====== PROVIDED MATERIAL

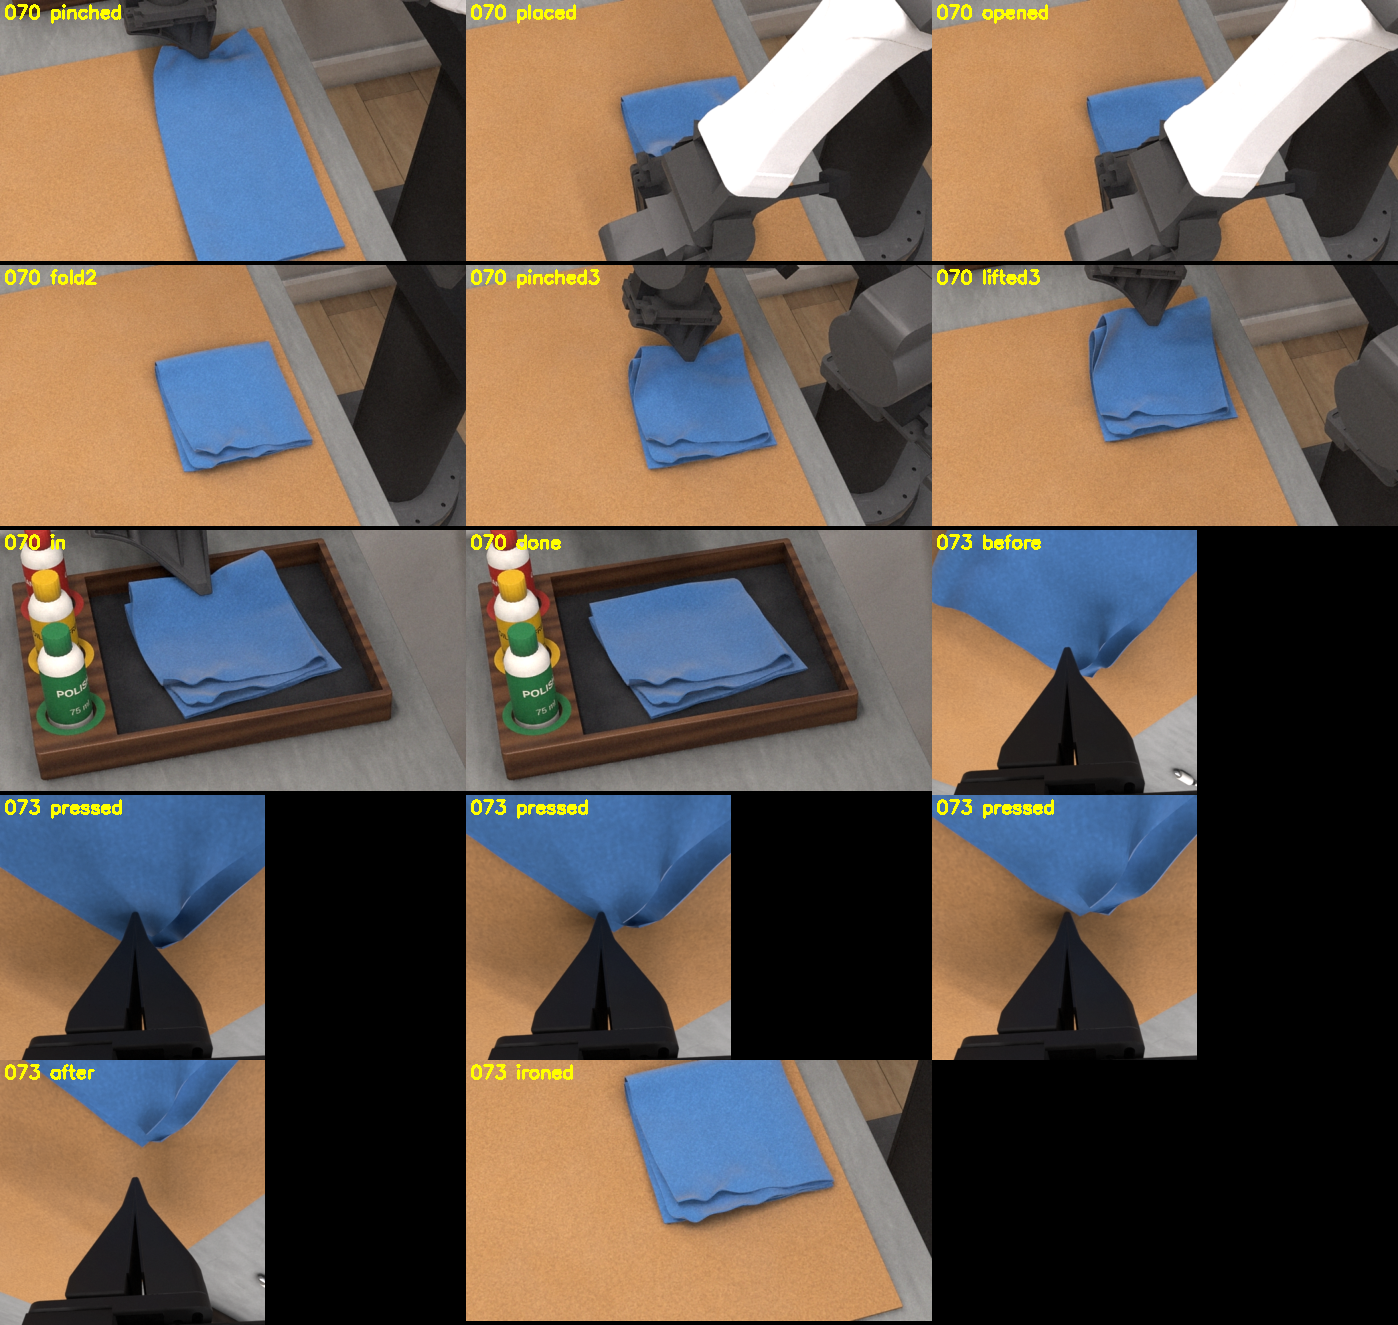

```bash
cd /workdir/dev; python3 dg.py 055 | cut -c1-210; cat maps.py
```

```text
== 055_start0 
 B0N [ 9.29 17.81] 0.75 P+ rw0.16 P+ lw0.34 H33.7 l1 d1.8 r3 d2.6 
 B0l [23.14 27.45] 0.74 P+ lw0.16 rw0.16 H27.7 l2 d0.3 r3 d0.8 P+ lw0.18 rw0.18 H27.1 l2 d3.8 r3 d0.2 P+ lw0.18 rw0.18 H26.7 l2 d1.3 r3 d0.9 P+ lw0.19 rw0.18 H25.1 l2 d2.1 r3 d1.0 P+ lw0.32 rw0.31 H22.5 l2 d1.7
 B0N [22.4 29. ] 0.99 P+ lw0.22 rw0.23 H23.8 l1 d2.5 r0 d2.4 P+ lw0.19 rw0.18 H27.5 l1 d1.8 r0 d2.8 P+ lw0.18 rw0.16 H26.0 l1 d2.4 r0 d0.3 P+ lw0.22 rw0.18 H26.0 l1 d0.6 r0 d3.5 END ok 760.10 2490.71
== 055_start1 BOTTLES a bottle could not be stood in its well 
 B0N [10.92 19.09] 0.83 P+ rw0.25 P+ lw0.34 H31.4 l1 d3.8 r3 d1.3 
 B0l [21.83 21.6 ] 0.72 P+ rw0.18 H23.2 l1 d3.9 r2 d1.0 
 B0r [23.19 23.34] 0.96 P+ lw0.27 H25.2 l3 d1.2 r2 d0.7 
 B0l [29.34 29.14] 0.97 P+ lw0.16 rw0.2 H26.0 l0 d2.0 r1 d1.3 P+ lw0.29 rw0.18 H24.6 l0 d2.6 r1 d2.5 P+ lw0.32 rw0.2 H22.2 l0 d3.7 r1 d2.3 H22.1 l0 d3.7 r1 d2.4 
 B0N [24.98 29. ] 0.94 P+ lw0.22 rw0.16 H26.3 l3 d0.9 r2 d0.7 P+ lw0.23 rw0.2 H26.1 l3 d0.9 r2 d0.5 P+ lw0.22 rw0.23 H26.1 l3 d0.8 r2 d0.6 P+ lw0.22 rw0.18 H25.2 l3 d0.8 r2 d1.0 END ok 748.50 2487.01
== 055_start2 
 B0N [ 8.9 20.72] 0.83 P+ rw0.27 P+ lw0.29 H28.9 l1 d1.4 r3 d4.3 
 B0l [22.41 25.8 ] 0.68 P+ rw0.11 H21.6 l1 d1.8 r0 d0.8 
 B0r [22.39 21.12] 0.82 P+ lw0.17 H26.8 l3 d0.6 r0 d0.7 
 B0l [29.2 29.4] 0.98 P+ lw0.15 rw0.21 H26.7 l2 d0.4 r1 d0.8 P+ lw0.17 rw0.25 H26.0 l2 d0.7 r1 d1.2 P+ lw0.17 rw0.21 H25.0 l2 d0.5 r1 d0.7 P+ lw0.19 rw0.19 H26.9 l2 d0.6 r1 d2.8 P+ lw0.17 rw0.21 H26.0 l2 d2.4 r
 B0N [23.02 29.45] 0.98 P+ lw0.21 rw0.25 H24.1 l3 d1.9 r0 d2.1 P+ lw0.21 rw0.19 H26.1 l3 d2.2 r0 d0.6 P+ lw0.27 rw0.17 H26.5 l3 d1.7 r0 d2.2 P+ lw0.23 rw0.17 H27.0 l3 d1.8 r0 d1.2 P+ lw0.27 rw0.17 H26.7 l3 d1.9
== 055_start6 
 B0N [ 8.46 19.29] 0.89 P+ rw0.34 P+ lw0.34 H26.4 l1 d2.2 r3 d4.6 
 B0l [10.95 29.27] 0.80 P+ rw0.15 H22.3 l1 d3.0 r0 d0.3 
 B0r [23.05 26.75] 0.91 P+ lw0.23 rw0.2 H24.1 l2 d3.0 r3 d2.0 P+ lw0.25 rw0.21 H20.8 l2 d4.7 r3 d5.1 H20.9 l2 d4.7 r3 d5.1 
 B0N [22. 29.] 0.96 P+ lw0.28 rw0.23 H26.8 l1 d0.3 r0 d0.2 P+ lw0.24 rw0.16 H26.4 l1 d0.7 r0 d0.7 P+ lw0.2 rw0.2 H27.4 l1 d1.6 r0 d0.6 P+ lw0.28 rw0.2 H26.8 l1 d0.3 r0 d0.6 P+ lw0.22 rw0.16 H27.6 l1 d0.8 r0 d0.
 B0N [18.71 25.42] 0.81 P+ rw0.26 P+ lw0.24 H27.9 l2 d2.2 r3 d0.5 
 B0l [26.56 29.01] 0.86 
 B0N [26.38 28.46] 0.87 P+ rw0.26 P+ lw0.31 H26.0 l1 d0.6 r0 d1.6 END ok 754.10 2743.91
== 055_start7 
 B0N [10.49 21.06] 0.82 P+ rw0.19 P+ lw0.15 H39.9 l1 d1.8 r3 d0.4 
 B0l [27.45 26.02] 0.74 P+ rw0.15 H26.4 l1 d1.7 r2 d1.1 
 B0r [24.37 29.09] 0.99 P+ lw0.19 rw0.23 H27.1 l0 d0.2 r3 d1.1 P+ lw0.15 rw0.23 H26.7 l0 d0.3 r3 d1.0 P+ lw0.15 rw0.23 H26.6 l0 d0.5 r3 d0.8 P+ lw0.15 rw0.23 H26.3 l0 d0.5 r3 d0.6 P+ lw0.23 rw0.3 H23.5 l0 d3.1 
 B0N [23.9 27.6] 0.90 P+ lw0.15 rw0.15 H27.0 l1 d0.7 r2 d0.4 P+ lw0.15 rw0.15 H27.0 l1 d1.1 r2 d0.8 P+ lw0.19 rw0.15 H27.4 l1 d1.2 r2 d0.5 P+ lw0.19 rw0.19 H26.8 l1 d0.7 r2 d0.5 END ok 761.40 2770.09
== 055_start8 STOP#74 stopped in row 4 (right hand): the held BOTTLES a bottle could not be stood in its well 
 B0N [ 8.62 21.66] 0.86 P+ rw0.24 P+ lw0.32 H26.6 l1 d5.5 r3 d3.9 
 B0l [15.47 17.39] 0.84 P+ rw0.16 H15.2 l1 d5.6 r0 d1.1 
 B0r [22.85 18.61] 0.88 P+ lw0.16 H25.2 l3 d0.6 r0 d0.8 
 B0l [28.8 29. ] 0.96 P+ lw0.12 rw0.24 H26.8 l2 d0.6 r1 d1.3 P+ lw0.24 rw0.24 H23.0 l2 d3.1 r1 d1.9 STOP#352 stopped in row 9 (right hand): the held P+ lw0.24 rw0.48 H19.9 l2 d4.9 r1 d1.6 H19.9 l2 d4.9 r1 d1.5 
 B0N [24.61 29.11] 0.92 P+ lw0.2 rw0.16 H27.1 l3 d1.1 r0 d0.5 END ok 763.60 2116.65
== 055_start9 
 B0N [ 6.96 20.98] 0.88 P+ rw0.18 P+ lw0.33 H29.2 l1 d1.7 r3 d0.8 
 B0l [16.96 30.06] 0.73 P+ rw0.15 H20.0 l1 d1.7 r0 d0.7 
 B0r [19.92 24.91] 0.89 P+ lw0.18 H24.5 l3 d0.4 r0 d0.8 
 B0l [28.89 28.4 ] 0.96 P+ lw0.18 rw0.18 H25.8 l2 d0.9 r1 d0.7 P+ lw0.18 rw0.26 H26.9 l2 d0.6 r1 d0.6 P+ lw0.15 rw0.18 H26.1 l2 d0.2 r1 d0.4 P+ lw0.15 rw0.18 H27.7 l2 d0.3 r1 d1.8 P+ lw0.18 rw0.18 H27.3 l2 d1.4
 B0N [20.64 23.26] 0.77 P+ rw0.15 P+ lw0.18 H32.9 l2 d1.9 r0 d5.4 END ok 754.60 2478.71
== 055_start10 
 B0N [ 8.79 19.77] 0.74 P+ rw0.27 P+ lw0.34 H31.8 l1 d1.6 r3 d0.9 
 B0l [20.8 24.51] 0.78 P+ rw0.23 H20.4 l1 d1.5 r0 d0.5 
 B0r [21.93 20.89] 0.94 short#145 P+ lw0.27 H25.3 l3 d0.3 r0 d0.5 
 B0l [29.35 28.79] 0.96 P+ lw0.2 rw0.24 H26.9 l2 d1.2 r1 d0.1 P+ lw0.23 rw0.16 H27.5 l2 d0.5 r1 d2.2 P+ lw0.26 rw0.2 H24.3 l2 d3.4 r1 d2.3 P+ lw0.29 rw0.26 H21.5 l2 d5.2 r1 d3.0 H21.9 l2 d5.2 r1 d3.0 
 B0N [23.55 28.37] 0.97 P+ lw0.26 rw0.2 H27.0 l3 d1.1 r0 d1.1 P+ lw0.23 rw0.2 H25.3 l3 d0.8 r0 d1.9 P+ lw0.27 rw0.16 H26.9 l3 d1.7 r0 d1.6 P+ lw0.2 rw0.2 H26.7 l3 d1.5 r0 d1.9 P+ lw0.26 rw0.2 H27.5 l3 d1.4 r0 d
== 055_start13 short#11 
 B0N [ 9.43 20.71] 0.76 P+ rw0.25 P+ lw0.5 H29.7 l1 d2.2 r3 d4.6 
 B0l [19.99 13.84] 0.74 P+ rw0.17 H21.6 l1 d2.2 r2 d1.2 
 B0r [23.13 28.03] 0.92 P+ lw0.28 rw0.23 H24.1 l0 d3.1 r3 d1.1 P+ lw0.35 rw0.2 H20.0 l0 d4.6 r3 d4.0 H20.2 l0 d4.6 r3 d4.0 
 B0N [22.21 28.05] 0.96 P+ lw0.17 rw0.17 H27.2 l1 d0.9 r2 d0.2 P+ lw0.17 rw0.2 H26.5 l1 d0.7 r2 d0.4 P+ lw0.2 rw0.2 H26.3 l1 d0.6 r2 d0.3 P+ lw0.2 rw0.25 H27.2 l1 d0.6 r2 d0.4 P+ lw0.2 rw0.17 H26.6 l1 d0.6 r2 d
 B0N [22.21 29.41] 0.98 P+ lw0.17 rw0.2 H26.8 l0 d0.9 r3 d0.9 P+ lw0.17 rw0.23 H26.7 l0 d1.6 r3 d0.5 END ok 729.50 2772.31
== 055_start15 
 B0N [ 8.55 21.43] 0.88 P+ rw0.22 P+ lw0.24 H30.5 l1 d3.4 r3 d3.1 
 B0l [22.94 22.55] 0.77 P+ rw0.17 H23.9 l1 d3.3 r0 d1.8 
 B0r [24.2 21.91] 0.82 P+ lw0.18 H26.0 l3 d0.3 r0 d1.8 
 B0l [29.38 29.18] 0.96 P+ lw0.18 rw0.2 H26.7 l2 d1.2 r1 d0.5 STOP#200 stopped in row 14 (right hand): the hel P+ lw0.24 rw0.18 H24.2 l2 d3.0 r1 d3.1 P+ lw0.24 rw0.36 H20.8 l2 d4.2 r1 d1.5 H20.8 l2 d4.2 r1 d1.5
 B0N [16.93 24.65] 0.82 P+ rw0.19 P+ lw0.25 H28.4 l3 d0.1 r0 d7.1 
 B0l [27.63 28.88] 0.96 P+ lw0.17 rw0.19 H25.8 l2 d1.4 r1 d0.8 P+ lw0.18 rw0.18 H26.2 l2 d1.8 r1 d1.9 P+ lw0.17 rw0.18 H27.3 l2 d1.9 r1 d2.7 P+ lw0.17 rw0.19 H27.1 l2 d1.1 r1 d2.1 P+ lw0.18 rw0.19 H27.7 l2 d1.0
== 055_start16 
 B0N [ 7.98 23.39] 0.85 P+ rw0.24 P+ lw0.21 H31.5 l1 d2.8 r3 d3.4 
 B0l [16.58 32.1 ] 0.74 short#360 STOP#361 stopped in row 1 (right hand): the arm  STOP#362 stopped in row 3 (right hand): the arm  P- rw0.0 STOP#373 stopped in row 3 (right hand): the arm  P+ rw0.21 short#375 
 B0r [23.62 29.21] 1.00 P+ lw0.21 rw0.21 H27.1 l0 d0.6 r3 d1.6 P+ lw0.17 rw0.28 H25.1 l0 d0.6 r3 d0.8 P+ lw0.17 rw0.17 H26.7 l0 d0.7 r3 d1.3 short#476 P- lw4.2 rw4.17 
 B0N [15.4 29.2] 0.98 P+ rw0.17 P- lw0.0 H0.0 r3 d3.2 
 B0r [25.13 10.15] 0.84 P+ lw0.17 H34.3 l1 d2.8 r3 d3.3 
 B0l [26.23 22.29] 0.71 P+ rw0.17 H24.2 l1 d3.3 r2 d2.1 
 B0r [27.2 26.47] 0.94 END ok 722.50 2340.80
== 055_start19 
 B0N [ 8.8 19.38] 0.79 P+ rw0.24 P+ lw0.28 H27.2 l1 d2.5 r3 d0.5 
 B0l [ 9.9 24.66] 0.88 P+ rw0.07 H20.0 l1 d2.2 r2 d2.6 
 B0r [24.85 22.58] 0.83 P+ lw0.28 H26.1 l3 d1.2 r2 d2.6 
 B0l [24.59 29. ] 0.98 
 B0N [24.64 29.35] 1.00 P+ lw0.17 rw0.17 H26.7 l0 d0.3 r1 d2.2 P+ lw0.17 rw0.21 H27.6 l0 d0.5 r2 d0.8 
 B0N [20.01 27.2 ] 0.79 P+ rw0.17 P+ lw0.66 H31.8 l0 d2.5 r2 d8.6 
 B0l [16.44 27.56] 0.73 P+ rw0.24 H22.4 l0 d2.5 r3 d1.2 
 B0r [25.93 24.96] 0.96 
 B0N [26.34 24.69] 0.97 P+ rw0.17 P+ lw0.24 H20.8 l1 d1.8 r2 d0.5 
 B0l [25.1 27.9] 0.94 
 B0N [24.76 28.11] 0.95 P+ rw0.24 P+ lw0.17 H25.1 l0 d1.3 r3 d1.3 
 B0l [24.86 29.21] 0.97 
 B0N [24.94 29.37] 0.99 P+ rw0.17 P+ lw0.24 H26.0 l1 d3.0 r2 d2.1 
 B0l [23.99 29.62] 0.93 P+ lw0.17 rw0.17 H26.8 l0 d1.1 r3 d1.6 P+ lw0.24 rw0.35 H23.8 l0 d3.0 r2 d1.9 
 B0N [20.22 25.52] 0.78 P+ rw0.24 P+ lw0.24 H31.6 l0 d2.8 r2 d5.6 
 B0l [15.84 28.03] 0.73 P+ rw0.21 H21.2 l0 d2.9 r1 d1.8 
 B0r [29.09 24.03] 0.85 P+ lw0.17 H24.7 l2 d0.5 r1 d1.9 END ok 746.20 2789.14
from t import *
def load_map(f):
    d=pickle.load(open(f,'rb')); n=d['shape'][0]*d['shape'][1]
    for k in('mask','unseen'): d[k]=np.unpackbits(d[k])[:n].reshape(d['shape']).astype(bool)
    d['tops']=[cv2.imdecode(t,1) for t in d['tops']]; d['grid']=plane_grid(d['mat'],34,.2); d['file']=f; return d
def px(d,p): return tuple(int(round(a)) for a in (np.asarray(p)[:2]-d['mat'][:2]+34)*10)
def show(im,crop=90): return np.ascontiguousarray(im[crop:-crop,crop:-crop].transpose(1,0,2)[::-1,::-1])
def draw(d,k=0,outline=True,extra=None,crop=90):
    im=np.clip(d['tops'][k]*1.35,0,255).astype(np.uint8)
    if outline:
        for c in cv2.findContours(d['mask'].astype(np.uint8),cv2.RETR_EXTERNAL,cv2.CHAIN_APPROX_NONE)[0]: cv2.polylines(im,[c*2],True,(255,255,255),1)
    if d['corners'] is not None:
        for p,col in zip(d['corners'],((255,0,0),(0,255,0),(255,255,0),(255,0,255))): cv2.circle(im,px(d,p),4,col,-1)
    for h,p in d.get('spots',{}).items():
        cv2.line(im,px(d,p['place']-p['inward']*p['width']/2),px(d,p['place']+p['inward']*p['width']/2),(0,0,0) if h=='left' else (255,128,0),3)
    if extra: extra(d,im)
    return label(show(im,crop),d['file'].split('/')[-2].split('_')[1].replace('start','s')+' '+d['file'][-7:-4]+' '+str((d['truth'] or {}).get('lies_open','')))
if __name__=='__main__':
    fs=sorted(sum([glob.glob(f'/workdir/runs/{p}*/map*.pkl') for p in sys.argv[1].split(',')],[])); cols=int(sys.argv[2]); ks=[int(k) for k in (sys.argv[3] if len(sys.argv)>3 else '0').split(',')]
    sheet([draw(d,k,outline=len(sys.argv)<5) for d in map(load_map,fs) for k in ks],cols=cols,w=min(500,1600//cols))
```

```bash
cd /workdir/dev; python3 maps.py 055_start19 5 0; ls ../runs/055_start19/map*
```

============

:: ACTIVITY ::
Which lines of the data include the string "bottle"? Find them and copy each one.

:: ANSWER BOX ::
== 055_start1 BOTTLES a bottle could not be stood in its well 
== 055_start8 STOP#74 stopped in row 4 (right hand): the held BOTTLES a bottle could not be stood in its well 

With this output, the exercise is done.